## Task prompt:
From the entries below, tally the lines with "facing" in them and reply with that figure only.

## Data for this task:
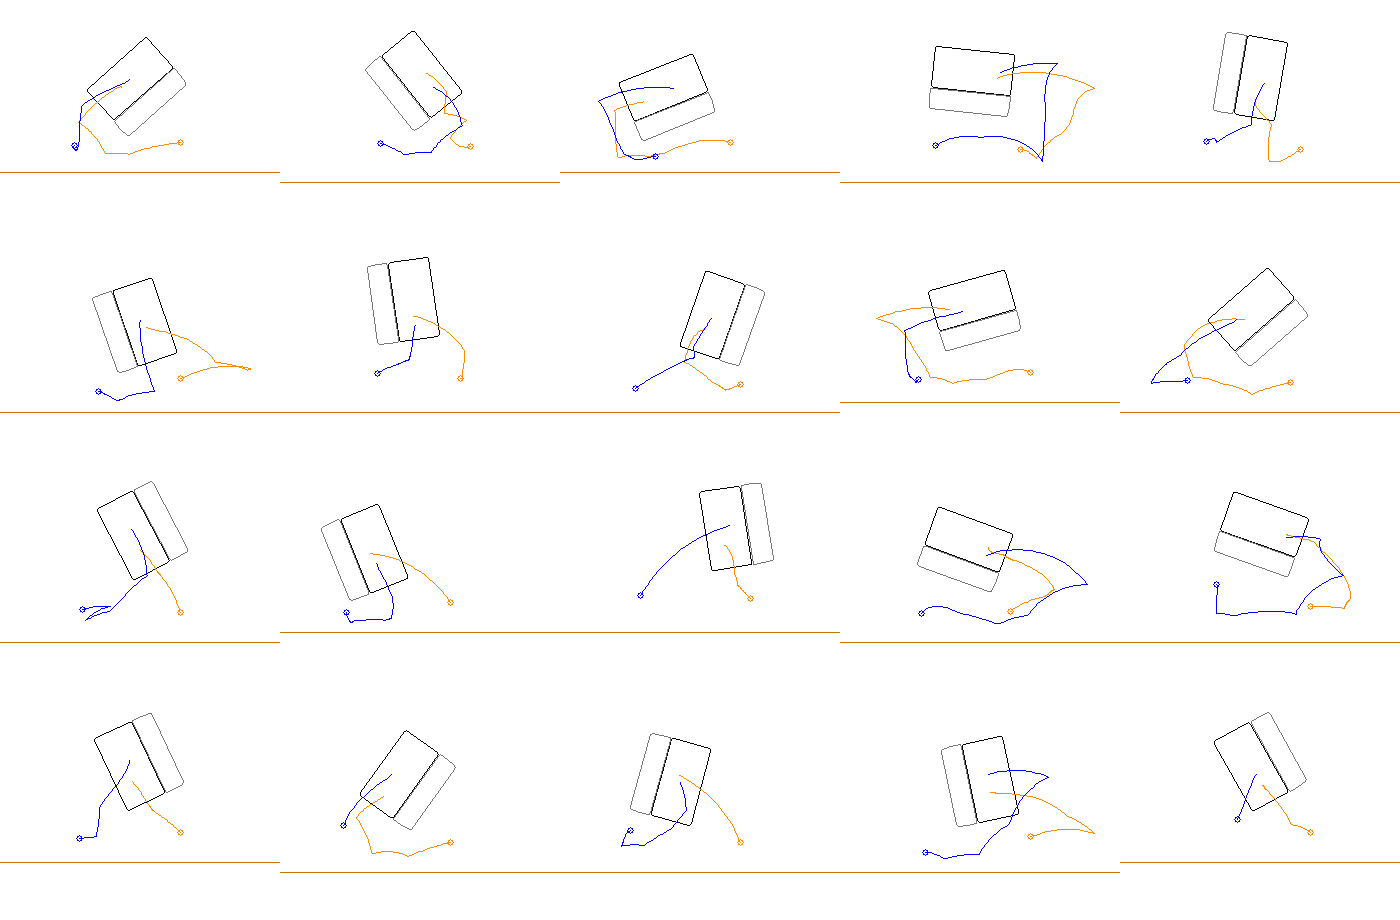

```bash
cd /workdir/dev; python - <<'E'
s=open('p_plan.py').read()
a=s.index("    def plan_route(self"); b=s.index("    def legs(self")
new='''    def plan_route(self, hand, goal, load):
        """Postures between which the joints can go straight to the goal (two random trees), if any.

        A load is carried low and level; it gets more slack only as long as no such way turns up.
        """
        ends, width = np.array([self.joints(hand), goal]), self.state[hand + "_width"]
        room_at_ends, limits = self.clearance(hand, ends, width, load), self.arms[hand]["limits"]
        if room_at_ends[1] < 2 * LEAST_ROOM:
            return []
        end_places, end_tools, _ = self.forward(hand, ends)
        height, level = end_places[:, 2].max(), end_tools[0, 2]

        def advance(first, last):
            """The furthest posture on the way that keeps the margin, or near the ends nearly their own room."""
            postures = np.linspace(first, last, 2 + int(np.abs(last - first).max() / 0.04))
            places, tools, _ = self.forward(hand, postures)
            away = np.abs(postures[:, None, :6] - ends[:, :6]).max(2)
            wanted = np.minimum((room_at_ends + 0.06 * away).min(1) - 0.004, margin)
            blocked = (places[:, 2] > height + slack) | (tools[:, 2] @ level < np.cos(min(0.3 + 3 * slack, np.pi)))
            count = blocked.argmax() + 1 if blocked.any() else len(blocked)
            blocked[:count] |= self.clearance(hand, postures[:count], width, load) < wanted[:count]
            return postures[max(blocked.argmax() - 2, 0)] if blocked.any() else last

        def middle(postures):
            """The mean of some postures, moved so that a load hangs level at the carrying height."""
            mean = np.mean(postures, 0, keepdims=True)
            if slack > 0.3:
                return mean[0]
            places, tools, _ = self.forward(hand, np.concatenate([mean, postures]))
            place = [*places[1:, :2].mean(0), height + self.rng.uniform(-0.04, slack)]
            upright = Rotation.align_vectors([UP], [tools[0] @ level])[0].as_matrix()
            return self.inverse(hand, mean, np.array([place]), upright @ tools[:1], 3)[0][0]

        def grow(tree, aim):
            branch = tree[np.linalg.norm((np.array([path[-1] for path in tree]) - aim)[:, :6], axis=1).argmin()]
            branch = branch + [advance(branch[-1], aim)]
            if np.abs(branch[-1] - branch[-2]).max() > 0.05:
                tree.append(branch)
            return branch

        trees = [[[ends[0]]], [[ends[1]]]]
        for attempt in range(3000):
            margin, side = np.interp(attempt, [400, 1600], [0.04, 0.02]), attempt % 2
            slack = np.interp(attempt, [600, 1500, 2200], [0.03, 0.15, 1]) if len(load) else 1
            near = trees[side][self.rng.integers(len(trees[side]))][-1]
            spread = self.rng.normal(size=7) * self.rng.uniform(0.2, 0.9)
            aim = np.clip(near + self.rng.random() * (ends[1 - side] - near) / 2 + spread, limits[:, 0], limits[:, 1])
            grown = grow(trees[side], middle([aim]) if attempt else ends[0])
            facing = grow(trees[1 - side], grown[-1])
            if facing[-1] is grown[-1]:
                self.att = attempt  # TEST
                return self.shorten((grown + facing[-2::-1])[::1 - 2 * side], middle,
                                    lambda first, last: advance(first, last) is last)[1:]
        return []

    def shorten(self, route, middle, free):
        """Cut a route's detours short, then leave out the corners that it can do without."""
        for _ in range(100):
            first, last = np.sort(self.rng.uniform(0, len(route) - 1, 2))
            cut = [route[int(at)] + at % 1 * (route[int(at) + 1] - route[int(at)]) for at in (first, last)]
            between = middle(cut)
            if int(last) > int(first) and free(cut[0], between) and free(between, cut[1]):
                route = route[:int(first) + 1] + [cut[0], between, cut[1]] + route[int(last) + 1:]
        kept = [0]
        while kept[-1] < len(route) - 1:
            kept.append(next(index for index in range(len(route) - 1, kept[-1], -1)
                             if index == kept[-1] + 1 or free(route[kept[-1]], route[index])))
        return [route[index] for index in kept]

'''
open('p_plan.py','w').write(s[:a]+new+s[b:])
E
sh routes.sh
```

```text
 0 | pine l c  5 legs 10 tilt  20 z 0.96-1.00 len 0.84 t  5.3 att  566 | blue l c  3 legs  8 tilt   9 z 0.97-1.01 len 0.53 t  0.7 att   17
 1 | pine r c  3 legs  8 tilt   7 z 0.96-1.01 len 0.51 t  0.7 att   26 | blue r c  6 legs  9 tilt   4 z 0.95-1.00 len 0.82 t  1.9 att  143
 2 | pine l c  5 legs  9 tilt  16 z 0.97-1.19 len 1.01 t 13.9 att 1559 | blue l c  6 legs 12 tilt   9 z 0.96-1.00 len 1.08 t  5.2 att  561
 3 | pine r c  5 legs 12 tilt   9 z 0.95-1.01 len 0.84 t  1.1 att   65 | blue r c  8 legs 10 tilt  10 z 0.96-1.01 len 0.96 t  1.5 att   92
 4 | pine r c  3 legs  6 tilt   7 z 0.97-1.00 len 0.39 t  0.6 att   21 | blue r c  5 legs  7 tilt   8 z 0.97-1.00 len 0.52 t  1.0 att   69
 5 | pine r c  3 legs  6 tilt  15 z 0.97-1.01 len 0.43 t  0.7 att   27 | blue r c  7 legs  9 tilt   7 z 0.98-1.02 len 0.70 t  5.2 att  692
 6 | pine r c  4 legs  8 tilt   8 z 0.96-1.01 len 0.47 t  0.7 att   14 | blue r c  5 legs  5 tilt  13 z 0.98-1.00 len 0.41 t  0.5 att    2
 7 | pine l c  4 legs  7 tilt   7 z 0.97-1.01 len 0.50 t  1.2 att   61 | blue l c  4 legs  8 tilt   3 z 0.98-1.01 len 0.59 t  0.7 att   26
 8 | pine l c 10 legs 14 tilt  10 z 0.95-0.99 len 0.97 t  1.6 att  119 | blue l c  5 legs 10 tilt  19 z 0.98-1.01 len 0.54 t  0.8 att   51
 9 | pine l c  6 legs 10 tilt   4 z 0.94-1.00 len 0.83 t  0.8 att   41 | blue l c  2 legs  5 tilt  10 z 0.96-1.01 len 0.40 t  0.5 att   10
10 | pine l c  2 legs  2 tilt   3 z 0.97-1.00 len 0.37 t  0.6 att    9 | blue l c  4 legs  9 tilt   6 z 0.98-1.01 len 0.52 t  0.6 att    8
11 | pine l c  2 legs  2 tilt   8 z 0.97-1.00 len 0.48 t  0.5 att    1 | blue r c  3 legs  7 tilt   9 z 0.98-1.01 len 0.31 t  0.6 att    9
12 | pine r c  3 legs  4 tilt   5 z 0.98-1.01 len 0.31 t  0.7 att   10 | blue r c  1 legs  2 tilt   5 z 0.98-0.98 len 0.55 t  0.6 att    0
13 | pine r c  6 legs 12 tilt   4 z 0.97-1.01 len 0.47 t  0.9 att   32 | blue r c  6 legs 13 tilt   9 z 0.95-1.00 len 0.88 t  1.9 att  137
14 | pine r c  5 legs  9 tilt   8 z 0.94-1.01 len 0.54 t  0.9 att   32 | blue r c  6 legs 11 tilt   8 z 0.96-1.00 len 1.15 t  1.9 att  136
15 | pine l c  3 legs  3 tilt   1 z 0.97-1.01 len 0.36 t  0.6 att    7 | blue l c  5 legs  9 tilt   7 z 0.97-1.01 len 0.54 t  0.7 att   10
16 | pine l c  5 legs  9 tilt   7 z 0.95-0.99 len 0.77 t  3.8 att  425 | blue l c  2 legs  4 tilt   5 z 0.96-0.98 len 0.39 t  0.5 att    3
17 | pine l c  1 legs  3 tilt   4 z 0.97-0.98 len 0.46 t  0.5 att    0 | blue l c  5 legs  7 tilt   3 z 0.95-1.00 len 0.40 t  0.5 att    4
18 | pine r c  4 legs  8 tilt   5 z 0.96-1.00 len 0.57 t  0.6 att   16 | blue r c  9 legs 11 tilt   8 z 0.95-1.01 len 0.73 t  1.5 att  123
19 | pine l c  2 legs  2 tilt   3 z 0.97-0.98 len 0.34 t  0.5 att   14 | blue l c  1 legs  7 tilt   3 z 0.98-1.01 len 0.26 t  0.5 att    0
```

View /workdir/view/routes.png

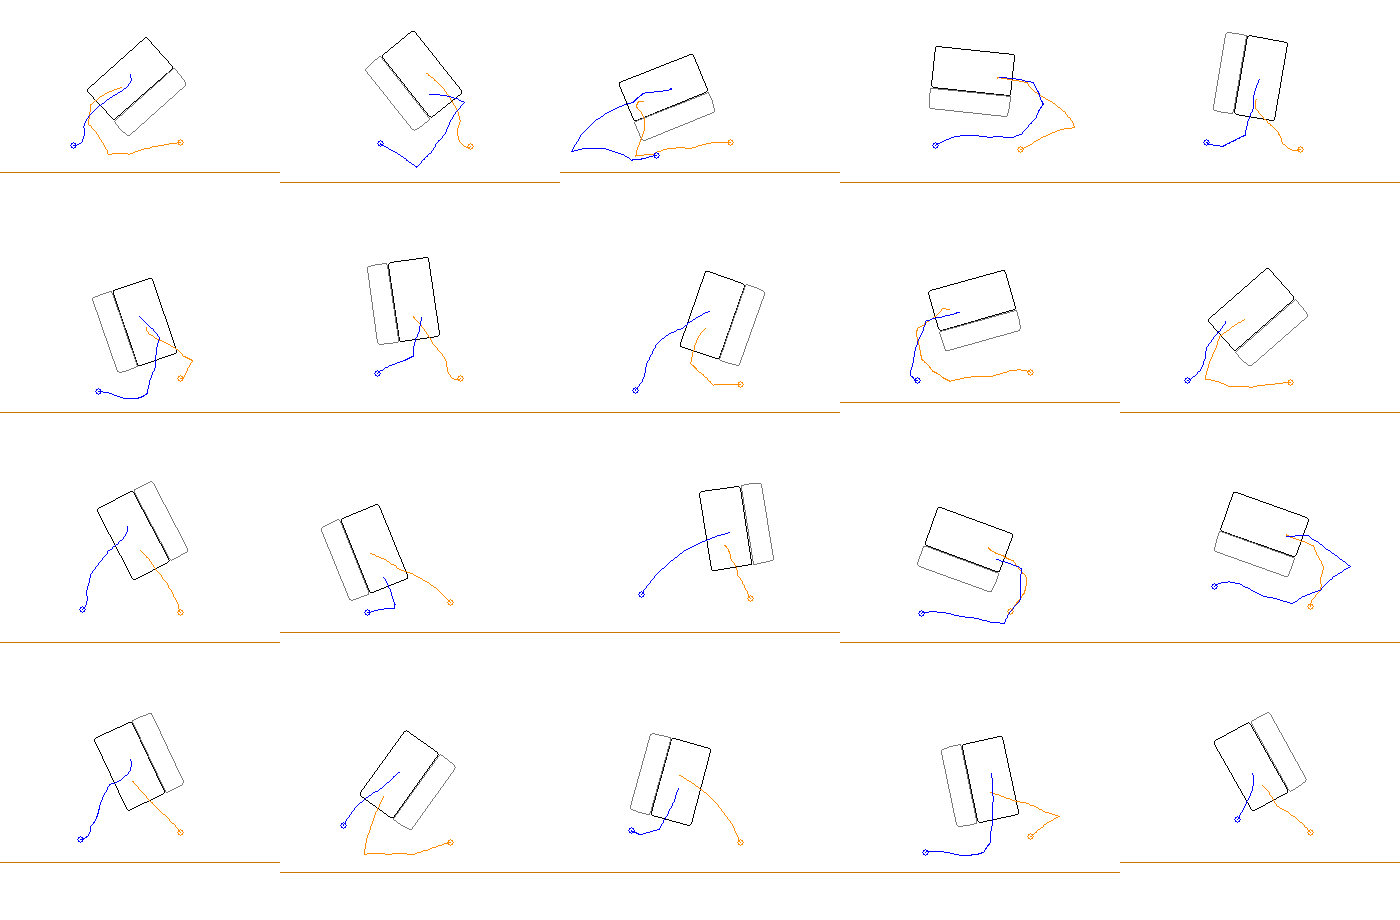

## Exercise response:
3